La mise en situation fait apparaître l'ambiguïté d'un « crime » comme quête perpétuelle d'identité individuelle et collective et celle d'un « lieu » où il lui est impossible de trouver à s'y fixer sans toutefois pouvoir s'en détacher. La voici condamnée à se rejouer dans des instants de mémoire qui périodiquement crèvent l'oubli.

NOTES

(1) Projet présenté dans le cadre de Mémoire Vive par Dare-Dare en collaboration avec le Centre d'histoire de Montréal, juillet 2002
(2) Parmi les travaux de l'artiste, notons ses projections sur la colonne Nelson du Trafalgar Square à Londres en 1985. Voir Marie-Anne Sichère (dir.), Krysztof Wodiczko, art public, art critique, textes, propos et documents. École nationale supérieure des Beaux-Arts, collection Écrits d'artistes, Paris, 1995.
(3) Sur le modèle de la colonne impériale de Trajan, le monumenl relate un fait important de l'histoire mondiale. C'est lors de la bataille de Trafalgar qu'en 1805 l'Amiral Nelson perd la vie bien qu'assurant la victoire de l'Empire britannique sur la flotte napoléonienne. Au plan local, cet événement met ainsi fin à tout espoir d'une reconquête de la colonie par la France.
(4) Il ne subsiste que très peu de bâtiments datant du régime français dans le Vieux-Montréal.
(5) Dépose de la statue en 1997 et travaux de restauration en 1998-1999.
(6) Il est étonnant de constater à quel point le mythe de Nelson continue de fasciner le monde anglophone, comme on peut rapidement le constater sur Internet. L'histoire romancée de l'Amiral incarnée par Vivien Leigh et Laurence Olivier dans That Hamilton Woman nourrit encore les imaginaires. Même Susan Sontag n'a pu résister à romancer l'histoire du Volcano Lover. Il faudrait la plume d'un Garcia Marquez pour raconter comment, de la commande à la réalisation et durant sa vie publique, une chaîne de personnages hauts en couleur nourissent le monument de leur propre imaginaire. C'est dans une suite aussi rocambolesque que l'on pourrait relater comment la statue originale de Nelson fut finalement remplacée par une copie (« clonée » au grand désespoir de certains, par un sculpteur de l'ancien régime Causescu...). S'étant vue refuser l'accès au Marché Bonsecours, c'est après un purgatoire d'un an à l'usine de filtration des eaux de la Ville pour calmer les tensions politiques que la statue se retrouve sur le plancher du Centre d'histoire de Montréal, ce qui attira l'attention de Mathieu Beauséjour. Sa première intervention fut de réhabiliter le mythe de l'Amiral en réinstallant la statue sur un socle rehaussé à la feuille d'or.

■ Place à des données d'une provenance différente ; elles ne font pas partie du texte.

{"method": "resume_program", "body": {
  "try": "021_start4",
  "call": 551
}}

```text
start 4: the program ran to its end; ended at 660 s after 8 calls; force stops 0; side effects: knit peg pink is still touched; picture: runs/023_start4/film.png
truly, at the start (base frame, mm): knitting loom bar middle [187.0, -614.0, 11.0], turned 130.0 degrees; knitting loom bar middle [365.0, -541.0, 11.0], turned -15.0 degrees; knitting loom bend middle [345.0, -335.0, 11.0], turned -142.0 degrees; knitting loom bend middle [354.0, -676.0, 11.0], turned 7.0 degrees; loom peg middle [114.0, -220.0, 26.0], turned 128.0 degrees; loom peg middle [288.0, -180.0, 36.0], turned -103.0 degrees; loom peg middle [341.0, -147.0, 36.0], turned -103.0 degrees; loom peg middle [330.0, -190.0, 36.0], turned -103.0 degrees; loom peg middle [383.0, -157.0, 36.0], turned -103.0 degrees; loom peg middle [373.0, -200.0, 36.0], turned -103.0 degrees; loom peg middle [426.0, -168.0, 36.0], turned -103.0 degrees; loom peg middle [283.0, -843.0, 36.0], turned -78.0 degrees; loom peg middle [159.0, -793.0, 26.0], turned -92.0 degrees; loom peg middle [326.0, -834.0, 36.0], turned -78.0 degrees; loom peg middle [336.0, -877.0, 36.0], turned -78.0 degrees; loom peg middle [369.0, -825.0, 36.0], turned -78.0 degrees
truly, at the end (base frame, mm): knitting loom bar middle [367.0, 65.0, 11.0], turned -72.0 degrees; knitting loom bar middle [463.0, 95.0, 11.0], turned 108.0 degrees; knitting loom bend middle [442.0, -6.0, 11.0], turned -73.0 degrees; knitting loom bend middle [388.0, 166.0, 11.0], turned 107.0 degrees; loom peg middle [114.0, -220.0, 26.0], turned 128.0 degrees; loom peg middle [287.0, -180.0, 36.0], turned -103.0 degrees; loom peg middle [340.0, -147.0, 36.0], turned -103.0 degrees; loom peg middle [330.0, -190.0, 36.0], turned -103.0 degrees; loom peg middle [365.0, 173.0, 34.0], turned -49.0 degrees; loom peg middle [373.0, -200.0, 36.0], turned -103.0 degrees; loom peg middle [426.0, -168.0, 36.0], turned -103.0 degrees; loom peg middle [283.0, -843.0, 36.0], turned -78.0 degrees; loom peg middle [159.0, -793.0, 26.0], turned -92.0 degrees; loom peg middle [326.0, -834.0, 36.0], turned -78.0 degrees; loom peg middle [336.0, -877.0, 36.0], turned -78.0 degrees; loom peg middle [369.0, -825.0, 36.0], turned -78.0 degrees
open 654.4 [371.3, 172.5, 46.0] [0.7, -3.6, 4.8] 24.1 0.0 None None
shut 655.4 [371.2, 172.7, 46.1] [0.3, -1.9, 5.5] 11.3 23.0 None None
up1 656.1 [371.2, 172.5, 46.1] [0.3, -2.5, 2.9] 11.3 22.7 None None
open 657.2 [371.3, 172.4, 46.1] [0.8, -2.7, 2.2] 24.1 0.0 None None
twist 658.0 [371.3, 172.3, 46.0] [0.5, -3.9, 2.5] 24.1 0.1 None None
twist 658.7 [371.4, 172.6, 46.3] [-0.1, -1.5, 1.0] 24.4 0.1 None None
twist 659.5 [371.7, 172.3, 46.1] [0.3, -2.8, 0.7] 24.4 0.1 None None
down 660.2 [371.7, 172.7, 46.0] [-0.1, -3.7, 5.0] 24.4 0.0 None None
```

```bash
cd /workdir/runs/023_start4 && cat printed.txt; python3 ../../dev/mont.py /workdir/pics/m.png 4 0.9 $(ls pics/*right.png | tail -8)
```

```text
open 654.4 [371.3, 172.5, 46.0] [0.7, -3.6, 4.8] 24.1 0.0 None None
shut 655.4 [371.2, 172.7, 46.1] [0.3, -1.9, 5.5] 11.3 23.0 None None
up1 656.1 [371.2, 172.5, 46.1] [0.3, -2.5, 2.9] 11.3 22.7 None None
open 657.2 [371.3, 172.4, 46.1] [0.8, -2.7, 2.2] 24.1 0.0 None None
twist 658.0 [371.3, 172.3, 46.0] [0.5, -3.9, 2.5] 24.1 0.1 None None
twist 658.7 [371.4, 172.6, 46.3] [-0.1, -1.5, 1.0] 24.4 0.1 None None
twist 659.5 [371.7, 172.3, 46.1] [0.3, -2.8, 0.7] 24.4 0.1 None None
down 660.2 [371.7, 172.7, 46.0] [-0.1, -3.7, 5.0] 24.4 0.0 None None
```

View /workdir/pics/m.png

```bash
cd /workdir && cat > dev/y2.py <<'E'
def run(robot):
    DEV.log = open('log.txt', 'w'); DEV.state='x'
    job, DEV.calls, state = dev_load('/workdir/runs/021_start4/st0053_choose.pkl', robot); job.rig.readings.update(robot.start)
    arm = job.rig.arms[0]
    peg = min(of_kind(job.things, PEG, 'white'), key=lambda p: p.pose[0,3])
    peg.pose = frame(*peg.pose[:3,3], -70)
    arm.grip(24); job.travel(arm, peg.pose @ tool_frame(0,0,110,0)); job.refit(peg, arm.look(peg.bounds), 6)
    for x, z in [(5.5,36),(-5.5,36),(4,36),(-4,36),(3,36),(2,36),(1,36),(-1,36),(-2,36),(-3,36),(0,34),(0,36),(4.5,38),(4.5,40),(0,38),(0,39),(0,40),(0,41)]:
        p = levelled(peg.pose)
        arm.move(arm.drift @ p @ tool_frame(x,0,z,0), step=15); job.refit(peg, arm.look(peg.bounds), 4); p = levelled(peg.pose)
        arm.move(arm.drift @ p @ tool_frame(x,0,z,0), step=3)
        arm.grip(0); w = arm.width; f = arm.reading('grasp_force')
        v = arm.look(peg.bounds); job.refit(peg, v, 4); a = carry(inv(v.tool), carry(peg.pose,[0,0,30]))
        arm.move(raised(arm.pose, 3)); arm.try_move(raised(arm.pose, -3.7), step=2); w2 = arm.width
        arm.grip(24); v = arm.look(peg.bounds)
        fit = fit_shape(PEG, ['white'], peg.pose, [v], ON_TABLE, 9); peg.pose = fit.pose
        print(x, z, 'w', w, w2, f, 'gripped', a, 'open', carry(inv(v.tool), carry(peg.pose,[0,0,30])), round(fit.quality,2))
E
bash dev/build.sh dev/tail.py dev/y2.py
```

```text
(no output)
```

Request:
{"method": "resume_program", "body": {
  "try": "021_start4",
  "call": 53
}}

(7) L'artiste a utilisé une traduction de la sentence rapportée dans La Patrie du 18 janvier 1894. Il est intéressant de mentionner que parmi les quatre accusés figurait le fils du premier ministre du Québec, l'Hon. H. Mercier. L'incident ici rapporté s'inscrit dans une longue tradition de contestation de l'existence du monument.
(8) Catherine Grout utilise cette expression pour rendre compte de l'expérience d'une œuvre rencontrée sur notre parcours quotidien, en décalage avec son environnement, usant d'humour et d'ambiguïté dans ses stratégies de visibilité. Catherine Grout, Pour une réalité publique de l'art, L'Harmattan (Esthétiques), Paris, 2000, p. 12.
(9) L'ambiguïté en regard de la légalité du geste (la sculpture va-t-elle être retirée ? volée ?) crée une tension dramatique qui rend le moment de la réception d'autant plus intense que l'on pressent l'éphémérité de l'installation.
(10) Brian S. Osborne, Constructing landscapes of power : the Georges-Étienne Cartier monument, Montreal, Journal of Historical Geography, 24.4, 1998, p. 443.